La polizia in via Zuretti 2/A per il sopralluogo nello studio del critico fotografico Maurizio Rebuzzini (nel riquadro)
Milano, 20 settembre 2025 – Il sopralluogo è andato avanti fino a notte. Ieri lo studio su due piani di Maurizio Rebuzzini è stato passato al setaccio dagli specialisti della Scientifica, a caccia di indizi che possano aiutare i colleghi della Squadra mobile e il pm Maria Cristina Ria (presente all’ispezione) a risolvere il giallo di via Zuretti 2/A.
Lì nel primo pomeriggio si sono presentati gli agenti della Questura per scandagliare l’immenso ufficio che custodiva l’invidiabile collezione di macchine fotografiche del settantaquattrenne morto mercoledì sera e migliaia di volumi impilati in scaffali che arrivano fino al soffitto. Stando a quanto risulta, gli investigatori hanno effettuato anche il test del luminol, il composto chimico abitualmente utilizzato per esaltare macchie di sangue lavate o cancellate: il sospetto dei poliziotti della Omicidi, guidati dal dirigente Alfonso Iadevaia e dal funzionario Francesco Giustolisi, è che qualcuno abbia cercato di ripulire la scena, provando a eliminare tracce di quello che sembra avere tutte le caratteristiche di un delitto.

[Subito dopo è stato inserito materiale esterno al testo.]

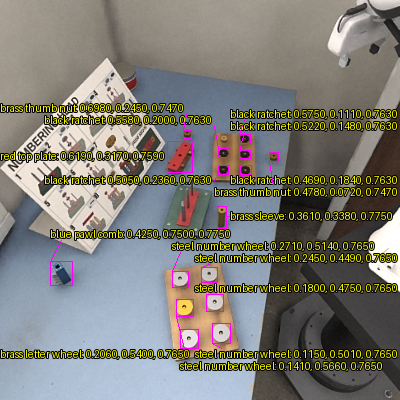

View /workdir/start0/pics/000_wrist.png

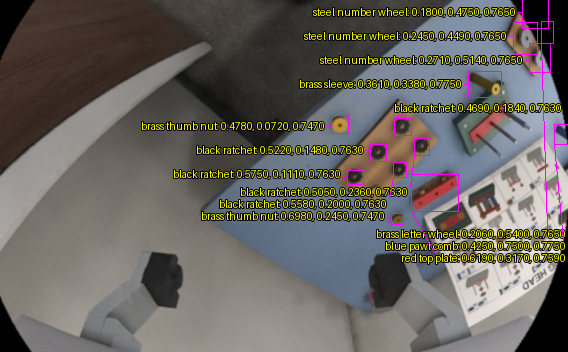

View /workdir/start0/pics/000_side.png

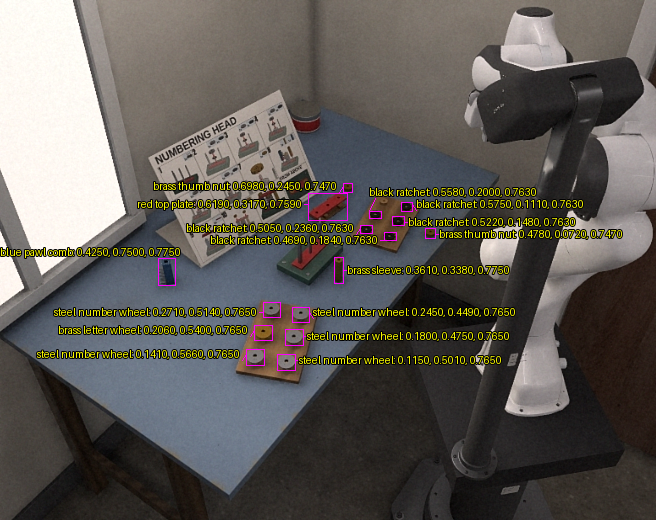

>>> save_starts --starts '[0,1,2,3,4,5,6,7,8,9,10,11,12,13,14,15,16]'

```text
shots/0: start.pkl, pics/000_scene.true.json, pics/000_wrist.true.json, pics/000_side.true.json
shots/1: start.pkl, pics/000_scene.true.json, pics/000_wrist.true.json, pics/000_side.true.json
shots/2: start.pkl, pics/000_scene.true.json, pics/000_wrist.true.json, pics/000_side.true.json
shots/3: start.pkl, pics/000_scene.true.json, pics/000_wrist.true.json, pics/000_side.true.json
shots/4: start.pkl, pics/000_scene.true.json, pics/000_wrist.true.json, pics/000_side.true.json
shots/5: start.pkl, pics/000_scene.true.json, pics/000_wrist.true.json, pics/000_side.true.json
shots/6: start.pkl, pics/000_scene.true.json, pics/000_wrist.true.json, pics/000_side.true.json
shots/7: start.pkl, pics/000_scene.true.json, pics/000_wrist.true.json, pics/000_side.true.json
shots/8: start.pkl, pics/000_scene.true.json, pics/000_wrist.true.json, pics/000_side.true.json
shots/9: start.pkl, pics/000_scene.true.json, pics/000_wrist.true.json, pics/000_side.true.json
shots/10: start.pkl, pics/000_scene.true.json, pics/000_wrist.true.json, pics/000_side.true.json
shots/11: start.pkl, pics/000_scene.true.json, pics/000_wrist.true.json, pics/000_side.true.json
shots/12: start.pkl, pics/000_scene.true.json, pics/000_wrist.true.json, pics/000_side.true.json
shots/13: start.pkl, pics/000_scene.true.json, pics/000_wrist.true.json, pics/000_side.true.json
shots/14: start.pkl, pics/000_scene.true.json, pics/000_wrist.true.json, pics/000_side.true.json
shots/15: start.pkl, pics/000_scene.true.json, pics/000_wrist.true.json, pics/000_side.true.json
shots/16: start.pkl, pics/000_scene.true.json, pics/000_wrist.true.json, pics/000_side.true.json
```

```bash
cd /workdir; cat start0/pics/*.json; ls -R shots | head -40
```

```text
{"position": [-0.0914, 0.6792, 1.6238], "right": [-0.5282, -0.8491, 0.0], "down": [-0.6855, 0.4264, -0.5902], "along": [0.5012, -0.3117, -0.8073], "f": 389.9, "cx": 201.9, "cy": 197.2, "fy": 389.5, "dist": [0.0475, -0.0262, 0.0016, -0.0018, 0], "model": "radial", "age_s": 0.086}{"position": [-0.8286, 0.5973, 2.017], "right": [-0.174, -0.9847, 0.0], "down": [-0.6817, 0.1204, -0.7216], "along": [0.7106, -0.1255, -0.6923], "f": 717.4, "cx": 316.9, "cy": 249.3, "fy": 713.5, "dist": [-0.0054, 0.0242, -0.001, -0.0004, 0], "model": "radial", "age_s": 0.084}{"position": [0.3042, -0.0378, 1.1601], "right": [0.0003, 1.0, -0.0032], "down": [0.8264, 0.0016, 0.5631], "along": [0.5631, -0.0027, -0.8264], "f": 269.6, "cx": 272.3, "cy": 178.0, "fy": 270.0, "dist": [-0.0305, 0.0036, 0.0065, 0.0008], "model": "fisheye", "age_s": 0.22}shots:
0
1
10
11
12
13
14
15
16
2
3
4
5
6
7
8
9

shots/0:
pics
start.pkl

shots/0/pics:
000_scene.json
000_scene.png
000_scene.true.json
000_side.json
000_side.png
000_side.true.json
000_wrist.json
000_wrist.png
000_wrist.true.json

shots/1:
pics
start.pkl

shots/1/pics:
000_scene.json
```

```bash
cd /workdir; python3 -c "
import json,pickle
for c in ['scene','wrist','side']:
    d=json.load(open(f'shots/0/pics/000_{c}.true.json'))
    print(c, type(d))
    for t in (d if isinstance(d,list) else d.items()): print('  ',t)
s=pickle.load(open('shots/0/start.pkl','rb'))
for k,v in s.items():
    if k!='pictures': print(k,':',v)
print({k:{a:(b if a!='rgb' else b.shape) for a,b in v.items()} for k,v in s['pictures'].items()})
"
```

La certezza dovrebbe arrivare dall’esito dell’autopsia, in programma la settimana prossima, ma il referto medico consegnato all’autorità giudiziaria non pare lasciare troppi dubbi: le escoriazioni “multiple” e soprattutto la “lesione circonferenziale del collo” hanno fatto ipotizzare sin dall’inizio un decesso per strangolamento. Non è escluso che ieri la polizia abbia cercato nel laboratorio pure un possibile oggetto usato per soffocare Rebuzzini, ammesso che l’eventuale killer non se lo sia portato via con sé.
Il primo a soccorrere l’uomo è stato uno dei due figli, il quarantaquattrenne Filippo, che ha riferito agli inquirenti di essersi allarmato perché il padre non rispondeva al telefono e di averlo raggiunto nel cortile interno del palazzo a due passi dalla stazione Centrale. Lì avrebbe trovato il genitore steso sul ballatoio, già in arresto cardiaco: “Ho provato a rianimarlo con l’aiuto di un vicino”, ha messo a verbale. Alle 18.42 la chiamata al 112 (“Venite, mio padre si è sentito male”), ma i soccorsi si sono purtroppo rivelati inutili: Rebuzzini è stato dichiarato morto alle 19.45. In ospedale, i medici si sono accorti dei segni sul collo e hanno subito allertato il posto di polizia del Fatebenefratelli.
Da quel momento, il caso è passato agli agenti della Mobile, che hanno sentito a lungo il figlio del critico e ne hanno preso in consegna il cellulare per ricostruire gli ultimi contatti con il genitore e trovare riscontri alle sue parole: in particolare, l’analisi dello smartphone e i tabulati telefonici serviranno a cercare conferme alla prima ricostruzione. Pure le immagini delle telecamere verranno esaminate con estrema attenzione per intercettare l’arrivo o la fuga dell’eventuale killer. Dal canto suo, Filippo ha affermato a più riprese di non credere che qualcuno abbia assassinato il padre: “Era una persona buona, gli volevano tutti bene, non era uno che litigava. Conoscendolo, è remotissima la possibilità che qualcuno possa avergli fatto del male”.
Eppure la pista dell’omicidio è quella più battuta, anche se quella del gesto volontario è stata comunque presa in considerazione per non tralasciare nulla. Per quanto riguarda il figlio di Rebuzzini, va registrato – con la premessa che non c’è alcun legame tra le due vicende – che, nelle ore immediatamente precedenti al ritrovamento del critico, un trentacinquenne ha querelato Filippo con le accuse di atti persecutori e lesioni. L’uomo ha riferito che l’8 settembre il trentaquattrenne l’avrebbe aggredito per una presunta donna contesa, per poi scrivergli via chat “Forse non hai capito che la lama te la metto in gola”.
Altri due raid, sempre a detta di chi ha denunciato, sarebbero andati in scena nei giorni successivi in viale Lunigiana e in via Sammartini: nel primo caso, il trentacinquenne ha riportato contusioni guaribili in cinque giorni. Martedì l’uomo ha ricevuto altri messaggi su Whatsapp. Il giorno dopo, attorno alle 14, ha deciso di rivolgersi alle forze dell’ordine.